Maggie, I understand your struggle.  I too am fighting a chronic depression that despite medication seems to get worse instead of better especially under the impact of the coronavirus isolation.  It will be six years this week since my husband’s death.  I know the anniversary always is a hurdle to get past but it seems particularly intense this year and in a lot of ways I think I am just now and only  now feeling a grief that I am not sure I allowed myself before.  I have no interest n anything, have to make myself do necessary maintenance chores and simply want to sit in my chair and watch television for days on end without the focus or concentration to even read.  I have had a lot of family and financial challenges through the summer and have felt completely overwhelmed by them.  My youngest son lives here in the same town and he has been amazing in his support and I am grateful for that.  My part of the world is one of the worst areas for new cases of the virus.  Since Feb/Mar I have buried one very-long-time friend, two close first cousins, my former secretary, three other friends and hear daily of  others with the virus.  All of that has made it harder to deflect anxiety.  I am 83 and I understand that this is a stage of life when loss predominates.  I am also aware that I am fortunate in having a comfortable place to live, modern technologies that keep me at least loosely connected, food on the table and air conditioning against the horrible heat these days.  What I don’t tell myself is that I should be feeling better—I learned some time ago in this journey that trying to meet some arbitrary schedule of “getting over it” just wasn’t going to happen.  Right now I am allowing the grief to overflow, indulging my need to escape through tv and reading, and holding tight to whatever comforts I can find.  I wish I had  wisdom to offer you in coping with your depression but I hope that at least knowing you are not alone in your struggle can help.  I can say that it does seem to hit me in waves and that there ARE times when it is easier and I am wishing for you that there will be more and more easier times.  At 65 you do have a future that can be more good than not and I hope that in those easier moments you can begin to find ways of experiencing that.

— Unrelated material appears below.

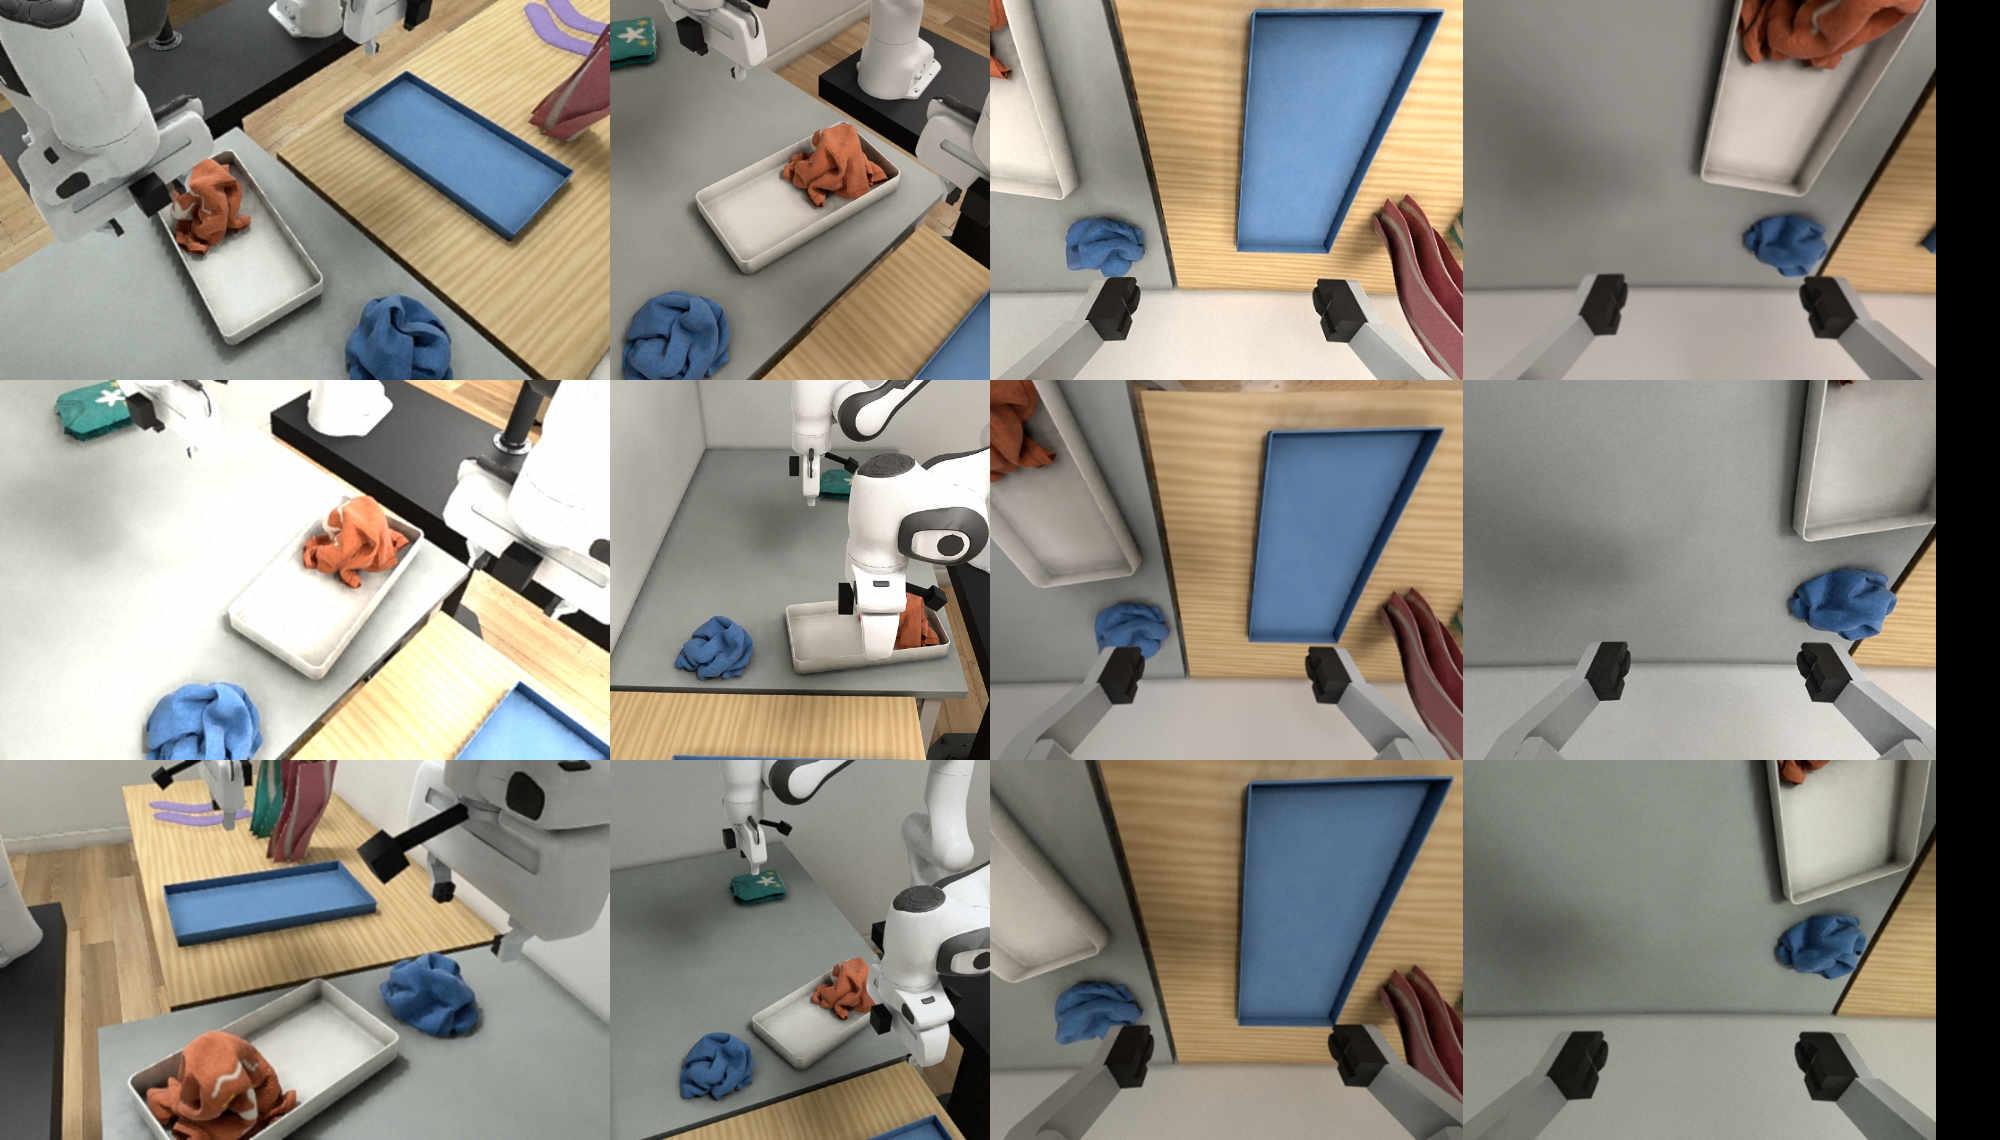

First, let me say it has been quite awhile since I have posted any response. Even now I am very reluctant. My husband passed away April 29, 2018. I came to this site when I was in the depths of despair and it has really been a source of needed encouragement. I read the responses and it does help to know that my feelings are not just some crazy illusion. I dont know what I expected after hitting the two year mark but like many of you I seem to be getting worse not better. We were together for 50 years, married 48 years. From the age of 20 to 70(my 38 year old single daughter reminded me this week that no one does that anymore) he was my world. I am having such a hard time. I am fortunate I know to have loving children and grandchildren and a very wonderful support team of family and friends. But they have their lives and challenges to deal with so I purposely avoid sharing how I am really doing. I have had moments where I have been able to smile and savor some of the joys of life. Usually this is when I am with my young grandchildren. But its not long before reality punches me in the gut. I find myself isolating myself more and more because it is so exhausting pretending to be fine. I literally cry everyday. I think most of you will understand when I say I dont want anyone to feel sorry for me or view these comments with pity. I am truly thankful for the life we shared. I know we were each others one and only true love. Thank you all for being here. May we all find the strength we need to endure this journey with grace and peace.